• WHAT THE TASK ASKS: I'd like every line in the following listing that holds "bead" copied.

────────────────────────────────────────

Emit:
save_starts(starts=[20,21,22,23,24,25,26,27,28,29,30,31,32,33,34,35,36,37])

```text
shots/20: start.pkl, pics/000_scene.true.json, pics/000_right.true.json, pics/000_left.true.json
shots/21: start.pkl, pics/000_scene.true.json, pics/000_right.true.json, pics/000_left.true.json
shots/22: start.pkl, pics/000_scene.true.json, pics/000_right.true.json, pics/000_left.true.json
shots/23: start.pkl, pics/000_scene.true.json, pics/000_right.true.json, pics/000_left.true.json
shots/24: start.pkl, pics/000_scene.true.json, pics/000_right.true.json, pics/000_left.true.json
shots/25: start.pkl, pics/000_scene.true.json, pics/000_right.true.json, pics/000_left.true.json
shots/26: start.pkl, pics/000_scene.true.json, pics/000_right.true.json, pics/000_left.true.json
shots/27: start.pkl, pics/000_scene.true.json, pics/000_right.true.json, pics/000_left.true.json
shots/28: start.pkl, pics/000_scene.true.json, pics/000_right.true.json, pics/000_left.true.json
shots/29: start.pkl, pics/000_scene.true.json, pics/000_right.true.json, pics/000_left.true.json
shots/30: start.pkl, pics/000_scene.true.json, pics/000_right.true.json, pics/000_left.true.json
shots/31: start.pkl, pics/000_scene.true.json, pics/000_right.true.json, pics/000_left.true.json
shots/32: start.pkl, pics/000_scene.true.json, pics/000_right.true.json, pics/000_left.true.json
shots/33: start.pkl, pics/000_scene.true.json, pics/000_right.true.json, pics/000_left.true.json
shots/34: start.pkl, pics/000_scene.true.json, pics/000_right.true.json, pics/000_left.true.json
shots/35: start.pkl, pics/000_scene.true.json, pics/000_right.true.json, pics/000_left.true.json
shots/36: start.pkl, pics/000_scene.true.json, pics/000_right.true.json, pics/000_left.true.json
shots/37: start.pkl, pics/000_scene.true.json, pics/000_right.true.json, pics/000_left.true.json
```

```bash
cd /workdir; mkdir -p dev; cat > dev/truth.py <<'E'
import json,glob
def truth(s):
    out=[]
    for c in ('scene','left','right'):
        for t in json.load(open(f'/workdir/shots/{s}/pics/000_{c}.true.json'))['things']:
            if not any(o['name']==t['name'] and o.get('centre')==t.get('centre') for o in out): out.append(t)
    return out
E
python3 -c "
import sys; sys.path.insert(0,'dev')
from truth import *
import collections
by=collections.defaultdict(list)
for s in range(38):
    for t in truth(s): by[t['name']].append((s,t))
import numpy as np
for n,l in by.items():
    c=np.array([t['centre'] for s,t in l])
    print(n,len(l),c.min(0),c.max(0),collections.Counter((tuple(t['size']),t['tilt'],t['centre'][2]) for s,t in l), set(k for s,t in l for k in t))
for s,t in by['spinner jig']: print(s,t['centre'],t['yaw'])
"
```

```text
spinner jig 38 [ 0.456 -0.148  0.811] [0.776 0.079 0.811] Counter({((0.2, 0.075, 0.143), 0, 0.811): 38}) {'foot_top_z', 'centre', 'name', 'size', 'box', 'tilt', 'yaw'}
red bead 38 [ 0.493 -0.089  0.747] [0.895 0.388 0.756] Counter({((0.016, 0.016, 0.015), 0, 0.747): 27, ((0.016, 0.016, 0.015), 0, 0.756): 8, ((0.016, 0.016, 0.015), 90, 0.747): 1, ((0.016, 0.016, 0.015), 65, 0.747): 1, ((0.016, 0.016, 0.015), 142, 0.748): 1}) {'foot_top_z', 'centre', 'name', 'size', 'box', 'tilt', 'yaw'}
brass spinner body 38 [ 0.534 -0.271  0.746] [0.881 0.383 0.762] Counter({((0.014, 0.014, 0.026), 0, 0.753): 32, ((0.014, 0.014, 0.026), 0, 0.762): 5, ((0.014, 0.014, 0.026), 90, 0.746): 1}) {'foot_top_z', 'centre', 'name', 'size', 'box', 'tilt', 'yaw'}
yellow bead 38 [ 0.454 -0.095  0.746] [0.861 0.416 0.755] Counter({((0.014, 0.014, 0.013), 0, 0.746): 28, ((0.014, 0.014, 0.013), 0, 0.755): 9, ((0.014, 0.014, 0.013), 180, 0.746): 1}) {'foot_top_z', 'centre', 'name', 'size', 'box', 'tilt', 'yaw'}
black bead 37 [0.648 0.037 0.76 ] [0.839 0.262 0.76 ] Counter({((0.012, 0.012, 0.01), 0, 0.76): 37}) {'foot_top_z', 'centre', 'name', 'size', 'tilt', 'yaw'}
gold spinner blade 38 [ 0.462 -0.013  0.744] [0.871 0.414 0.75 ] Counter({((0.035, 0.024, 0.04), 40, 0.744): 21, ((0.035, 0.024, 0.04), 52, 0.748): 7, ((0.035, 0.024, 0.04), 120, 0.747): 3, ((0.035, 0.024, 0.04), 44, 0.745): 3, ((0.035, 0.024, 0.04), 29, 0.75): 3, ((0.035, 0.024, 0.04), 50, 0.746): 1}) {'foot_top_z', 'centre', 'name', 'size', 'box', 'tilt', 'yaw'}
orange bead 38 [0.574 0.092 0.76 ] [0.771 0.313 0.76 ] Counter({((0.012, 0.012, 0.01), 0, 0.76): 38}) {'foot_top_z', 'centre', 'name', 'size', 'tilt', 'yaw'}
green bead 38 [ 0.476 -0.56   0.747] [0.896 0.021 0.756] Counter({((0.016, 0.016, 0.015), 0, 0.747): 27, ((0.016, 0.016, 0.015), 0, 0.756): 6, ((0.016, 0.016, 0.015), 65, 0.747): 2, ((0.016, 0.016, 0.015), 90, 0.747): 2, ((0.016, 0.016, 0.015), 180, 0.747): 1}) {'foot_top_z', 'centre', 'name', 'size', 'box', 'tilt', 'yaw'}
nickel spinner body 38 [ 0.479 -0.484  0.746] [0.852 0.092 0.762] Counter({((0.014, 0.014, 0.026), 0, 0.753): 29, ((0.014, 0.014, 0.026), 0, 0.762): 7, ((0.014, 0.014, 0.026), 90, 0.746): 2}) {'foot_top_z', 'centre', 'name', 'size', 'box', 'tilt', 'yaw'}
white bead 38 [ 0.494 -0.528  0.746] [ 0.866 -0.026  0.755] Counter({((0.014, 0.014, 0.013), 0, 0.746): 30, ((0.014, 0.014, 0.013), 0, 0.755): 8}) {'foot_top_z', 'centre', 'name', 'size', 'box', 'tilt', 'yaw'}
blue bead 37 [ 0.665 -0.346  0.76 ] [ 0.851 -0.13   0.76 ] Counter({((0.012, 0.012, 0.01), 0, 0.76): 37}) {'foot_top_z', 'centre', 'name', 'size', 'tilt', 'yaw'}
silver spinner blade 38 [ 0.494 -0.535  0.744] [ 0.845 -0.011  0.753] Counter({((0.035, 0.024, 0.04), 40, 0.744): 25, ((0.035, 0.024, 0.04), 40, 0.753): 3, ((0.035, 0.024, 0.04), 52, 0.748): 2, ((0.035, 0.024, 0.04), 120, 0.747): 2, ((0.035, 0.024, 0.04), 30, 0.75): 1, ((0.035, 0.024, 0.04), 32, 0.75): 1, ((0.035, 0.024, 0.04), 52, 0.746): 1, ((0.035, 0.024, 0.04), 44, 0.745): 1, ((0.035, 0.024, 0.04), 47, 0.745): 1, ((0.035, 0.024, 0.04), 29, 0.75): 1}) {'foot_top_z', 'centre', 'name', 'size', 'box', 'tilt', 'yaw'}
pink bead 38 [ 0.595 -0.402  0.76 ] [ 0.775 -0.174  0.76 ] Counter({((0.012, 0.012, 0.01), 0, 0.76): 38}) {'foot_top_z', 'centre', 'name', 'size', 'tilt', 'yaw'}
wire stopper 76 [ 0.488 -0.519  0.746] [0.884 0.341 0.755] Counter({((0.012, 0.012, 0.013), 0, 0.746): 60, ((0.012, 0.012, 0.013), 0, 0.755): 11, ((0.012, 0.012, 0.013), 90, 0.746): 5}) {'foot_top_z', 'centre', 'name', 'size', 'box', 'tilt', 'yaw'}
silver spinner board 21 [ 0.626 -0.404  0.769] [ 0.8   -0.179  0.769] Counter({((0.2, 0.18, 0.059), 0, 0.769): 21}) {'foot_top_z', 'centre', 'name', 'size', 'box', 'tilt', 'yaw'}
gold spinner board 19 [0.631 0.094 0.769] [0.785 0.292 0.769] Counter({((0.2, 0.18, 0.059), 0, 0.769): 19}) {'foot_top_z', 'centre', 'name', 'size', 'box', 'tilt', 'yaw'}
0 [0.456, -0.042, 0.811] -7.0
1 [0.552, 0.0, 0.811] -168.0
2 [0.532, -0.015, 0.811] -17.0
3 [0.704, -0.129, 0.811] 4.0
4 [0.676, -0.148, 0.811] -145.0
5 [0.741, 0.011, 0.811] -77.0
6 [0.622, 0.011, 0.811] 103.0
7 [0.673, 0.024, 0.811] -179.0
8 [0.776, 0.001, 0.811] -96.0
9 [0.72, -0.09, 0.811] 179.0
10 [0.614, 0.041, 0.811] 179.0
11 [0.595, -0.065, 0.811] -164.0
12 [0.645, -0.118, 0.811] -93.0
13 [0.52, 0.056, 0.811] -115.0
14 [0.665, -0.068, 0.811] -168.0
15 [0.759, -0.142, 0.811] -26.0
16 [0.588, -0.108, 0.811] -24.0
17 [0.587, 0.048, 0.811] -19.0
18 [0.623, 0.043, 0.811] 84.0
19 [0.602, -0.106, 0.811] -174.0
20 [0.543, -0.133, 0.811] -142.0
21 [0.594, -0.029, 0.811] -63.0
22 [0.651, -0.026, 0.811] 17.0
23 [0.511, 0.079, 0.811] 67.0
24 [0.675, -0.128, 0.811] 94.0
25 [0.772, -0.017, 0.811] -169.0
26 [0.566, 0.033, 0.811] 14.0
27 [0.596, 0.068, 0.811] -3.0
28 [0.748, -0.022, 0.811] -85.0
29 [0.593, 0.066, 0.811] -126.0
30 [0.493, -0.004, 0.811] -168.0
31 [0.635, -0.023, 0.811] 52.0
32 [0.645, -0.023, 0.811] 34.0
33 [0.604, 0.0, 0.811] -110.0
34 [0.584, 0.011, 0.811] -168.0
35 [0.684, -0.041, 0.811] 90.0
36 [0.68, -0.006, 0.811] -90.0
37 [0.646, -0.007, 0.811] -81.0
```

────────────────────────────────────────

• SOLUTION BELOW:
red bead 38 [ 0.493 -0.089  0.747] [0.895 0.388 0.756] Counter({((0.016, 0.016, 0.015), 0, 0.747): 27, ((0.016, 0.016, 0.015), 0, 0.756): 8, ((0.016, 0.016, 0.015), 90, 0.747): 1, ((0.016, 0.016, 0.015), 65, 0.747): 1, ((0.016, 0.016, 0.015), 142, 0.748): 1}) {'foot_top_z', 'centre', 'name', 'size', 'box', 'tilt', 'yaw'}
yellow bead 38 [ 0.454 -0.095  0.746] [0.861 0.416 0.755] Counter({((0.014, 0.014, 0.013), 0, 0.746): 28, ((0.014, 0.014, 0.013), 0, 0.755): 9, ((0.014, 0.014, 0.013), 180, 0.746): 1}) {'foot_top_z', 'centre', 'name', 'size', 'box', 'tilt', 'yaw'}
black bead 37 [0.648 0.037 0.76 ] [0.839 0.262 0.76 ] Counter({((0.012, 0.012, 0.01), 0, 0.76): 37}) {'foot_top_z', 'centre', 'name', 'size', 'tilt', 'yaw'}
orange bead 38 [0.574 0.092 0.76 ] [0.771 0.313 0.76 ] Counter({((0.012, 0.012, 0.01), 0, 0.76): 38}) {'foot_top_z', 'centre', 'name', 'size', 'tilt', 'yaw'}
green bead 38 [ 0.476 -0.56   0.747] [0.896 0.021 0.756] Counter({((0.016, 0.016, 0.015), 0, 0.747): 27, ((0.016, 0.016, 0.015), 0, 0.756): 6, ((0.016, 0.016, 0.015), 65, 0.747): 2, ((0.016, 0.016, 0.015), 90, 0.747): 2, ((0.016, 0.016, 0.015), 180, 0.747): 1}) {'foot_top_z', 'centre', 'name', 'size', 'box', 'tilt', 'yaw'}
white bead 38 [ 0.494 -0.528  0.746] [ 0.866 -0.026  0.755] Counter({((0.014, 0.014, 0.013), 0, 0.746): 30, ((0.014, 0.014, 0.013), 0, 0.755): 8}) {'foot_top_z', 'centre', 'name', 'size', 'box', 'tilt', 'yaw'}
blue bead 37 [ 0.665 -0.346  0.76 ] [ 0.851 -0.13   0.76 ] Counter({((0.012, 0.012, 0.01), 0, 0.76): 37}) {'foot_top_z', 'centre', 'name', 'size', 'tilt', 'yaw'}
pink bead 38 [ 0.595 -0.402  0.76 ] [ 0.775 -0.174  0.76 ] Counter({((0.012, 0.012, 0.01), 0, 0.76): 38}) {'foot_top_z', 'centre', 'name', 'size', 'tilt', 'yaw'}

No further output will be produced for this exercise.